The padrone remained aft at the helm, offering every politeness to our two young gentlemen, who only wished to be left alone. At last they requested the padrone to give them gregos to lie down upon, as they wished to go to sleep. He called the boy to take the helm, procured them all they required, and then went forward. And our two midshipmen laid down looking at the stars above them for some minutes, without exchanging a word. At last Jack commenced—
"I have been thinking, Gascoigne, that this is very delightful. My heart bounds with the vessel, and it almost appears to me as if the vessel herself was rejoicing in her liberty. Here she is capering over the waves instead of being tied by the nose with a cable and anchor."

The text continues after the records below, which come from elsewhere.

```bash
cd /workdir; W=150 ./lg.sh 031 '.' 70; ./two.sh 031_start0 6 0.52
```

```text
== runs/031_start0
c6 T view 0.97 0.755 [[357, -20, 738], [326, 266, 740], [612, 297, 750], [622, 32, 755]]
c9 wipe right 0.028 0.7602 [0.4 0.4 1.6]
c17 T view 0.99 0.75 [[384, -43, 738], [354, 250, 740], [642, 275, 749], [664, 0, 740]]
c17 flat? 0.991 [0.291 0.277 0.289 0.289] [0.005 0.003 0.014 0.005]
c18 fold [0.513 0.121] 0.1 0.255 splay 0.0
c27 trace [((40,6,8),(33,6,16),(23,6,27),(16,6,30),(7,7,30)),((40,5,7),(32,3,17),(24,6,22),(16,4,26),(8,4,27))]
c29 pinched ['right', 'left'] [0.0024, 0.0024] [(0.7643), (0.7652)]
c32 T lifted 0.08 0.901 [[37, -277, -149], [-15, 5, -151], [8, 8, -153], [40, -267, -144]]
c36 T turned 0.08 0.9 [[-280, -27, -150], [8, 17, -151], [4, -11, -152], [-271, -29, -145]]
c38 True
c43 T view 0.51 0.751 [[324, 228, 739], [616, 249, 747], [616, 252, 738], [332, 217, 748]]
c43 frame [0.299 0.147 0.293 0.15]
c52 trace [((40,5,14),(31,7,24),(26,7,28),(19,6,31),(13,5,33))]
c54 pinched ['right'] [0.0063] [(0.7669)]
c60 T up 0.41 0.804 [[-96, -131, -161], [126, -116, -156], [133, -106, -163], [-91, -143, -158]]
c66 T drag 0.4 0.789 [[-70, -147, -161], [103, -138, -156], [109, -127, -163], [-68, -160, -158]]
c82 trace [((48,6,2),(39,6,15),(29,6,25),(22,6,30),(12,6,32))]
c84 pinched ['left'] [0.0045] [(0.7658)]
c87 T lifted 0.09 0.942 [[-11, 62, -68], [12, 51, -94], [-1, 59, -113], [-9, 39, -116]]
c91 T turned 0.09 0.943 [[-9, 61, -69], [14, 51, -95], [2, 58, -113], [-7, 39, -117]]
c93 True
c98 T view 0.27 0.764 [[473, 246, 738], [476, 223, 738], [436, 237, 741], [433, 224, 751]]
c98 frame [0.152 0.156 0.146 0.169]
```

"That's a touch of the sentimental, Jack," replied Gascoigne; "but she is no more free than she was when at anchor, for she now is forced to act in obedience to her steersman and go just where he pleases. You may just as well say that a horse, if taken out of the stable, is free, with the curb, and his rider on his back."
"That's a touch of the rational, Ned, which destroys the illusion. Never mind, we are free, at all events. What machines we are on board of a man-of-war! we walk, talk, eat, drink, sleep, and get up, just like clock-work; we are wound up to go the twenty-four hours, and then wound up again; just like old Smallsole does the chronometers."
"Very true, Jack; but it does not appear to me, that hitherto you have kept very good time; you require a little more regulating," said Gascoigne.
"How can you expect any piece of machinery to go well, so damnably knocked about as a midshipman is?" replied our hero.
"Very true, Jack; but sometimes you don't keep any time, for you don't keep any watch. Mr Asper don't wind you up. You don't go at all."
"No; because he allows me to go down; but still I do go, Ned."
"Yes, to your hammock—it's no go with old Smallsole, if I want a bit of caulk. But, Jack, what do you say—shall we keep watch to-night?"
"Why, to tell you the truth, I have been thinking the same thing—I don't much like the looks of the padrone—he squints."